"Let my Damoiselle pardon me. Not I."
"Oh, thou art an old woman, and hast outlived thy youth and its pleasures. No wonder."
"My Damoiselle will find, as life goes on, that the older she grows, the more distasteful that thought becomes to her. That is, unless she should learn to be happy, which may the good God grant!"
I could not help laughing heartily. For a young noble maiden like me, to take lessons of a forlorn old creature like Margot, in the art of being happy, did seem so very ridiculous.
"Ah, my Damoiselle may laugh now," said Marguerite in her quiet way; "but I have told the sober truth."
"Oh dear!" said I. "I think I had better sleep on it.—Margot, art thou not very much pleased at the thought of going to the Holy Land?"
"Ah, yes, my Damoiselle, very much. I would dearly like to behold the earth which the feet of the blessed Lord have trodden,—the lake on which He walked, and the hill from which He went up. Ah! 'He shall so come'—'this same Jesus'!"

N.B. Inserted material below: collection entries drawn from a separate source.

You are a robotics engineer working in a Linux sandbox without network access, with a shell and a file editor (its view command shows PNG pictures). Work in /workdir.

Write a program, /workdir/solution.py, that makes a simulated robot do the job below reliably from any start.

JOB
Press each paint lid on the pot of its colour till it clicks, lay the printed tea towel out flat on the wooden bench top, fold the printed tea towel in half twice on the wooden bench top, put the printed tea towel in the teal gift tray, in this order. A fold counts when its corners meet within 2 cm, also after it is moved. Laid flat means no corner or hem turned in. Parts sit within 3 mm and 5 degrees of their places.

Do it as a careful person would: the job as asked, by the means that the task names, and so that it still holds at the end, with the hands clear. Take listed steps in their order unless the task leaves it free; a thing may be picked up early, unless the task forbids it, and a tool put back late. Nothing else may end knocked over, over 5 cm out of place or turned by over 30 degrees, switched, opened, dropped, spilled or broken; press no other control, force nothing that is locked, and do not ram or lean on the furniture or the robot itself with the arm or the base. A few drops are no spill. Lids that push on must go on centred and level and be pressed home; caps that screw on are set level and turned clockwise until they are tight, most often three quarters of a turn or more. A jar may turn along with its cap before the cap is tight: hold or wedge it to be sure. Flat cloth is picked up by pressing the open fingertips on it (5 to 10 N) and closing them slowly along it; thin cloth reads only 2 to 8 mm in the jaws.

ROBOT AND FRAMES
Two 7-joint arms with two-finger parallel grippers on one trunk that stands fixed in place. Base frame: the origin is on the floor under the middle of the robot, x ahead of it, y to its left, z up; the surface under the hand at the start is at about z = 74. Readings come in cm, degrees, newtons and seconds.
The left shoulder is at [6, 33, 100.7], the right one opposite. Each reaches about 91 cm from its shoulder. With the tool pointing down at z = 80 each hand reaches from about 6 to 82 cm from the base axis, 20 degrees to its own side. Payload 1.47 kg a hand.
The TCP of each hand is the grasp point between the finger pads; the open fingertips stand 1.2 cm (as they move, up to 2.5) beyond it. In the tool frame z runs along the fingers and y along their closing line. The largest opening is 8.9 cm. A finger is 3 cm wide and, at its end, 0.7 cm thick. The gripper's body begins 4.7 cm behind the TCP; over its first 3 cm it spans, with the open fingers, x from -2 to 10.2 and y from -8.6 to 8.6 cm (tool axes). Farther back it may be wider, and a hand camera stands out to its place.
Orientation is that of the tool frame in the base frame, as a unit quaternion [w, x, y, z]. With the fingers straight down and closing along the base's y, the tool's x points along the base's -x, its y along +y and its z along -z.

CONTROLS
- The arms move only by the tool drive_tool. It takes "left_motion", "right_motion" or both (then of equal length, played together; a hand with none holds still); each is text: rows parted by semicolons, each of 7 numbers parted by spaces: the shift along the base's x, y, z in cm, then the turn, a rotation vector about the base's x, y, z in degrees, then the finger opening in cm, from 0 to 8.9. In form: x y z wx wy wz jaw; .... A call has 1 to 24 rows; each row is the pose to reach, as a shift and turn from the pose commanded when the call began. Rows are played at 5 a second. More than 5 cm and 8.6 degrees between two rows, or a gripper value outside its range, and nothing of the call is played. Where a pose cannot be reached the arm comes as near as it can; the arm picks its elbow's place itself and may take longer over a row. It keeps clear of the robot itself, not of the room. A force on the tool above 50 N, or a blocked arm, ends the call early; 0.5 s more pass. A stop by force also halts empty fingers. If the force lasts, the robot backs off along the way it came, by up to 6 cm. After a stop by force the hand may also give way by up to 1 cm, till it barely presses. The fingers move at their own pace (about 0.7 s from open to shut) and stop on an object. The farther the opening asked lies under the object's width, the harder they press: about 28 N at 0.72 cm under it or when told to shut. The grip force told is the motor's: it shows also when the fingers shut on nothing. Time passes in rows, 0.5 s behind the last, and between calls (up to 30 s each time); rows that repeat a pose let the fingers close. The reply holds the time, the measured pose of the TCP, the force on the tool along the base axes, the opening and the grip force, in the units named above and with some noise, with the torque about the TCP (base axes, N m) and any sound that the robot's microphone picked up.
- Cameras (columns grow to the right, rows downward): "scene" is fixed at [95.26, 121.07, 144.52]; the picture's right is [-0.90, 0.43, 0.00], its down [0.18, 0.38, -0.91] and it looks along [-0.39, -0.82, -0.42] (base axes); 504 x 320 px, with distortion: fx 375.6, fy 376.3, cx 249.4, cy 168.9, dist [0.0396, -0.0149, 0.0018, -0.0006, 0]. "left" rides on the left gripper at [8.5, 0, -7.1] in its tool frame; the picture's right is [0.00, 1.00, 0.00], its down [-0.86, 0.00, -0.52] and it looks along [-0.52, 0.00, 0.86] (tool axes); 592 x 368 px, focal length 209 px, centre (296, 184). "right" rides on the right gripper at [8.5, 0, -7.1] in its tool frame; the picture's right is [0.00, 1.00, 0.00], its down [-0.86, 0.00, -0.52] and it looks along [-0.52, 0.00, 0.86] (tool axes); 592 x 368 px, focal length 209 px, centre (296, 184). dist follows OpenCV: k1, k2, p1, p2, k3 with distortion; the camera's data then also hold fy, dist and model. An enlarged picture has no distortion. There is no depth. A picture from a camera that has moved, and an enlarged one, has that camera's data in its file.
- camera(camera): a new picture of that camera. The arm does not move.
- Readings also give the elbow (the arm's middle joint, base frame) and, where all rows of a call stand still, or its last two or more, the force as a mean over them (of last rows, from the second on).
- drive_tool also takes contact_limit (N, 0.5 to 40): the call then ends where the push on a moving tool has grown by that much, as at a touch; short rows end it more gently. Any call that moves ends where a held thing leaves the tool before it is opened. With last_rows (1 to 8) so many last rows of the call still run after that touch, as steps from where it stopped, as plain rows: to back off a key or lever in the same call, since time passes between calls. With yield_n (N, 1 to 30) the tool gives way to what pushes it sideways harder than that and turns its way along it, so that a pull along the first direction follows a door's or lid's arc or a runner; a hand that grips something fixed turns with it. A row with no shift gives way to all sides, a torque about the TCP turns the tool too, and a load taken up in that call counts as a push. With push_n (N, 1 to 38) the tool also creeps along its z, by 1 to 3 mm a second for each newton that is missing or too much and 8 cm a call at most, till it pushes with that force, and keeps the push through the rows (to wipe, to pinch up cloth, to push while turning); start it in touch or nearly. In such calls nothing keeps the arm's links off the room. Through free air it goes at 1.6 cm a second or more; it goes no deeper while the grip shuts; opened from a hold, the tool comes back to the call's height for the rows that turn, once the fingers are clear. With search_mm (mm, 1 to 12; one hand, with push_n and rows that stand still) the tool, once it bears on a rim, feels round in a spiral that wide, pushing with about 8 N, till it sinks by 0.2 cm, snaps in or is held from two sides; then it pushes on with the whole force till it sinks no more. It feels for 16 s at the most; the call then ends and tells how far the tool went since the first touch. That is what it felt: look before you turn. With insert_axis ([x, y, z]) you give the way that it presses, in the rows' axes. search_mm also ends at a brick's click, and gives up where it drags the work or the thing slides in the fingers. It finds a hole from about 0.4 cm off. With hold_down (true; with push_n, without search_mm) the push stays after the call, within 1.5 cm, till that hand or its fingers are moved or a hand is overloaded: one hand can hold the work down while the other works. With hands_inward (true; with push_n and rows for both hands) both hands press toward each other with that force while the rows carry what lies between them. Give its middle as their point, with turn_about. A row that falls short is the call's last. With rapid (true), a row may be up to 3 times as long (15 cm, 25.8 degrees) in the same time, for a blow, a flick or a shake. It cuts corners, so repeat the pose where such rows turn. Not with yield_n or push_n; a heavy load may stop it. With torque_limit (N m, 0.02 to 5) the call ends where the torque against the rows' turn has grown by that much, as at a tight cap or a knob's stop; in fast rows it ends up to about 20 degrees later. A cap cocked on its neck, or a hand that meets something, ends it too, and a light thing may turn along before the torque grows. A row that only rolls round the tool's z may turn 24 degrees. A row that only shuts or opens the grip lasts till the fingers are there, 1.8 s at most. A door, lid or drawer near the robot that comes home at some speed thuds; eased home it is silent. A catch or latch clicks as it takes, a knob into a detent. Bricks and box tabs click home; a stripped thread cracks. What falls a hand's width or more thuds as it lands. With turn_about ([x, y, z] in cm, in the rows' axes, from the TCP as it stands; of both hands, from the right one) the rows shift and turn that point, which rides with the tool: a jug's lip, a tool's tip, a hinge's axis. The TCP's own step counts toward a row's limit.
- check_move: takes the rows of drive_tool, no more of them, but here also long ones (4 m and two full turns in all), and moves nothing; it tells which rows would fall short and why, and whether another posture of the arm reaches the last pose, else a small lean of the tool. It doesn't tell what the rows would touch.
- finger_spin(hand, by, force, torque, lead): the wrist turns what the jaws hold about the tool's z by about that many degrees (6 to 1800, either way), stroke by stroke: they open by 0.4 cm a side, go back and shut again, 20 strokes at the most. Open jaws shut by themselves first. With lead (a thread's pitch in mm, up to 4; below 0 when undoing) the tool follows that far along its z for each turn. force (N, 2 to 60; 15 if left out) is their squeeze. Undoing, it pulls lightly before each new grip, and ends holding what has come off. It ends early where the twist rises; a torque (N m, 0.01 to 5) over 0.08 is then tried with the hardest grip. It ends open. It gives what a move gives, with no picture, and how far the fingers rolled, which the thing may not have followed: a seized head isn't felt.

I looked at her in astonishment. The worn old face and sunken eyes seemed alight with some hidden rapture. I could not understand her.
"And the Holy Sepulchre!" I said; for that is holiest of all the holy places, as everybody knows.
"Well, I should not so much care to see that," answered Marguerite, to my surprise. "'He is not there; He is risen.' If a dear friend of mine had gone on a journey, I should not make a pet of the saddle on which he rode away. I should rather want not to see it, for it would always remind me that he was gone."